L’or des victimes des camps allemands

Parallèlement au vol des stocks d’or des banques centrales des pays occupés par les nazis, une autre opération a lieu dès l’été 1942 : le Reichsführer Heinrich Himmler, responsable de la trentaine de camps de concentration nazis, ordonne de voler aux prisonniers les objets en or qu’ils portent sur eux (alliances, montres, bracelets, chaînes, montures de lunettes…). Et, dans les six camps d’extermination (ou « camps de la mort ») qu’il supervise, il demande d’arracher leurs dents en or aux cadavres sortant des chambres à gaz. Tout cet or non monétaire est ensuite refondu en lingots, frappés de l’aigle allemand et de la croix gammée, puis envoyés, sous bonne escorte, à Berlin, à la division SS chargée de la gestion des biens, qui les remet enfin à la Banque centrale allemande. Quand Hitler est certain de perdre la guerre, il fait effacer toute trace de cette effroyable opération, en donnant l’ordre de détruire les archives de la Reichsbank relatives à l’or provenant des camps.
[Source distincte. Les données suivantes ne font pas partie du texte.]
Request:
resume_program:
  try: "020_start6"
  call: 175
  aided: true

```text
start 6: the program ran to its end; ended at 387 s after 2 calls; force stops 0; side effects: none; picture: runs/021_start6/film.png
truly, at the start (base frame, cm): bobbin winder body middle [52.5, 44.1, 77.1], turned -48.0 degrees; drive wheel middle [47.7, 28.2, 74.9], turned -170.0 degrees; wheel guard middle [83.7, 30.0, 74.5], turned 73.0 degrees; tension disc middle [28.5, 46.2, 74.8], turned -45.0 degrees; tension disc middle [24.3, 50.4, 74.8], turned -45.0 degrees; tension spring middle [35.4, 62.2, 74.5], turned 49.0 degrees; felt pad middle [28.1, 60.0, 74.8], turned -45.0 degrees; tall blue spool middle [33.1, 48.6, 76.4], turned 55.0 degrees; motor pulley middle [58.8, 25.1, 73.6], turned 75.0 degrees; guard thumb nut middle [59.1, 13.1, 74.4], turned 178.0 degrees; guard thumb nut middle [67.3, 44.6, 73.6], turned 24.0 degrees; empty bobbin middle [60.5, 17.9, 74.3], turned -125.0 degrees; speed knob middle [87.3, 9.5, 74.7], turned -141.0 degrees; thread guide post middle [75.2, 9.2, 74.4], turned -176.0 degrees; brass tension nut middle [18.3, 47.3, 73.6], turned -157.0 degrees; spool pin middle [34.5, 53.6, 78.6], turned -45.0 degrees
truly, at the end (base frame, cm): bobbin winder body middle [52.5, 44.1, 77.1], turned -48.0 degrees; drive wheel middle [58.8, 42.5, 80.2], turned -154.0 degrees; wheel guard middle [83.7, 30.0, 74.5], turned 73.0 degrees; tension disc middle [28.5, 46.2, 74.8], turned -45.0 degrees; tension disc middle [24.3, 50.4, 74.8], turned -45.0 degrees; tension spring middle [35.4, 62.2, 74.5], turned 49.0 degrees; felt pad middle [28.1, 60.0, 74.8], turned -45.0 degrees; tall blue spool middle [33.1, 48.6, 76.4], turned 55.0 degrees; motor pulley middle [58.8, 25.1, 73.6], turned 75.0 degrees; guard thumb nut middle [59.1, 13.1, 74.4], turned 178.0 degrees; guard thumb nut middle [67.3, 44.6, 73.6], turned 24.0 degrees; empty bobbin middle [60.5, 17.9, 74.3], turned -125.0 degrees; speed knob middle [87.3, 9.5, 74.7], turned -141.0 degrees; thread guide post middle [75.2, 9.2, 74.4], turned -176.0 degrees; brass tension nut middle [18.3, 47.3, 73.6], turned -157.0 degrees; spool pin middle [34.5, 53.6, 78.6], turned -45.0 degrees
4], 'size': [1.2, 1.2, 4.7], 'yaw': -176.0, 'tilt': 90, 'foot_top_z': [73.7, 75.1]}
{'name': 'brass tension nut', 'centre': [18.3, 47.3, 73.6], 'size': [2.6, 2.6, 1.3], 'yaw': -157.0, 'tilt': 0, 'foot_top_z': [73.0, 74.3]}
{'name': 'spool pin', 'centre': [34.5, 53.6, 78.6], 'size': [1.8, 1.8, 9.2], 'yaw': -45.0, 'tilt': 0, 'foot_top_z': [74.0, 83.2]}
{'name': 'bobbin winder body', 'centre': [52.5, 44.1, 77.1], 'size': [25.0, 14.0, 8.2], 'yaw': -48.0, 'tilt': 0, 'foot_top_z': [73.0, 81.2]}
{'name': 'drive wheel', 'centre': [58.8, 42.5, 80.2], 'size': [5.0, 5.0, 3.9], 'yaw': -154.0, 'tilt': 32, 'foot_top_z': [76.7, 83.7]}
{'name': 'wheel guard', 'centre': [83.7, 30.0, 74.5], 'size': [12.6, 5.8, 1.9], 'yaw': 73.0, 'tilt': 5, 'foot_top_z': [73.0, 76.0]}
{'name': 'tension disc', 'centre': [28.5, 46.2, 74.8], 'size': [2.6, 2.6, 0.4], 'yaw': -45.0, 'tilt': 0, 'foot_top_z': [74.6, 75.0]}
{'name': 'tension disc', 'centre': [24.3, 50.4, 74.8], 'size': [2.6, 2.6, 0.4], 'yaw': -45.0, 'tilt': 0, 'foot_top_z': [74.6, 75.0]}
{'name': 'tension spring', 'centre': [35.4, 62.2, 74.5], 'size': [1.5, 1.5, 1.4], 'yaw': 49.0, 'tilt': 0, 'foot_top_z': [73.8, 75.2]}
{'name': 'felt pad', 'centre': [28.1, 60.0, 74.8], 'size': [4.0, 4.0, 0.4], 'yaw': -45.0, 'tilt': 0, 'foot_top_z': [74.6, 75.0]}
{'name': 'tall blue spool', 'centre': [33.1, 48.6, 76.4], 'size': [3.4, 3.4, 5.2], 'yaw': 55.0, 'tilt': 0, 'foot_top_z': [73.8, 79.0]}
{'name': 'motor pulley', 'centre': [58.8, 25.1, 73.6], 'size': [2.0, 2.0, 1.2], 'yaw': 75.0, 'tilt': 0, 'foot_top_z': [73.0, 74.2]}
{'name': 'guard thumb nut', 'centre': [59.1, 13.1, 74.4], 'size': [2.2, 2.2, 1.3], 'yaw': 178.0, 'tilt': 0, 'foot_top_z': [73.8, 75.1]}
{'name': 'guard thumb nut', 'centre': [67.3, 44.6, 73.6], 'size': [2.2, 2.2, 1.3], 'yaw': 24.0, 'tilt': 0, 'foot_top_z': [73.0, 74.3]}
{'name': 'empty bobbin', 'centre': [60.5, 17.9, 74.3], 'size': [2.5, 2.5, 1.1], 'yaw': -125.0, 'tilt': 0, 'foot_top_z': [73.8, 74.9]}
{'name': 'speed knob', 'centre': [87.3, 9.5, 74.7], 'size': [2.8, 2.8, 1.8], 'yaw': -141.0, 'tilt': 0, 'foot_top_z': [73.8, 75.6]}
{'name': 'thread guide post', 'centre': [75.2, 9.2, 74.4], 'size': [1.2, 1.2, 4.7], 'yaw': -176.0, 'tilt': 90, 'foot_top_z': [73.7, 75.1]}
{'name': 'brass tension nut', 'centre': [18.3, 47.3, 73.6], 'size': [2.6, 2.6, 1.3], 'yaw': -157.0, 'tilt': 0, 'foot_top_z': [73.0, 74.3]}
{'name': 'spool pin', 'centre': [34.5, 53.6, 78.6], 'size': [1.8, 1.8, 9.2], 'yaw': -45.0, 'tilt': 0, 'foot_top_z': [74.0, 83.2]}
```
À cette période, beaucoup de pays comme l’Espagne et le Portugal se mettent à refuser cet or : on commence, en effet, à savoir qu’il a été acquis de façon épouvantable. Le rôle de la Suisse devient alors incontournable, ce qui explique que le franc suisse soit resté la seule devise convertible durant toute la guerre. C’est Paul Rossy, le vice-président de la Banque nationale suisse basée à Berne, qui a eu l’idée de blanchir cet « or sale » en transformant l’or allemand en or suisse. Voici le mécanisme très efficace qu’il a mis au point : Hitler lui échange l’or volé contre des francs suisses, puis paye avec cette monnaie les matières premières stratégiques en provenance de pays neutres qui, ensuite, revendent leurs francs suisses contre de l’or, porteur d’un certificat d’origine suisse. La boucle est bouclée et « l’or sale » est désormais blanchi.